Да будет так. Когда Господь выражал свою волю с такой ясностью, человеку оставалось только повиноваться. Он обошел джип и остановился у шасси. Из маленькой трещины в баке сочился бензин, собравшийся в небольшую лужицу на пересохшей отмели у берега. Он вспомнил, что у него во внедорожнике имелся прикуриватель. Петерсон вернулся к своей машине, надавил на прикуриватель, чтобы тот нагрелся, и отправился на поиски подходящего камня. Он вскоре нашел что искал и несколькими ударами по баку завалившегося набок джипа превратил тонкую струйку топлива в настоящий поток. Петерсон забрал нагревшийся прикуриватель, оторвал кусок бумаги от квитанции за аренду машины и поджег его, прислонив к раскалившейся поверхности прикуривателя. Затем он бросил горящую бумагу в лужу вытекшего топлива и тут же отпрянул, чтобы не опалить глаза.

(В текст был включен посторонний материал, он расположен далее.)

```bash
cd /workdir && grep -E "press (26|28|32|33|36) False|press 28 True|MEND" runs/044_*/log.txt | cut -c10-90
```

Пламя вспыхнуло с громким звуком, взметнувшись к ночному небу как огромный воздушный шар. Но после этого яростного взрыва оно опустилось, и небольшие его язычки стали медленно плясать под шасси. Через порванную обивку сидений стал подниматься удушающий густой черный дым, который выходил через разбитые окна, одновременно засасывая в машину свежий воздух. Петерсон бросил недовольный взгляд. Даже если Нокс задохнется насмерть, все равно мобильник придется как-то доставать. Он снова присел на искореженный капот и засунул голову внутрь, стараясь не замечать нестерпимого жара. Ремень безопасности оставался по-прежнему заблокирован. Он начал его тянуть из стороны в сторону и дергать изо всех сил, пока наконец ремень не поддался и не выскочил из замка. Он подался обратно, чтобы дать себе передышку от жара и дыма, и вновь просунул руки в машину, схватил Нокса за воротник и начал вытаскивать наружу, пытаясь нащупать его мобильник, и тут неожиданно услышал окрик:
— Эй!
Петерсон с виноватым видом отпустил Нокса и вскочил на ноги. Два человека в светящихся нагрудниках стояли на насыпи, направив на него лучи фонарей. Тот, что повыше, спустился вниз: судя по украшенному вензелями жетону, он был из дорожной службы, и его звали Шариф. Он что-то спросил по-арабски.
Петерсон покачал головой и сказал:
— Я — американец.
— Что случилось? — Шариф перешел на английский.
— Я нашел их здесь, — ответил Петерсон и добавил, кивнув на Нокса: — Этот еще жив. Я пытался вытащить его из машины, пока он не задохнулся.
Шариф кивнул.
— Я вам помогу.
— Спасибо. — Они вытащили Нокса через раму ветрового стекла и осторожно положили на берегу. Второй дорожный служащий о чем-то оживленно переговаривался по рации.
— Что происходит? — спросил Петерсон.
— Большая автомобильная авария в Ганновилле, — объяснил Шариф. — Все «скорые» заняты. В больнице спрашивают, можем ли мы привезти его сами. — Он посмотрел на свою небольшую машину, где сзади был установлен кран-балка, и перевел взгляд на «тойоту» Петерсона, стоявшую у моста: — Мы поедем на вашей, ладно?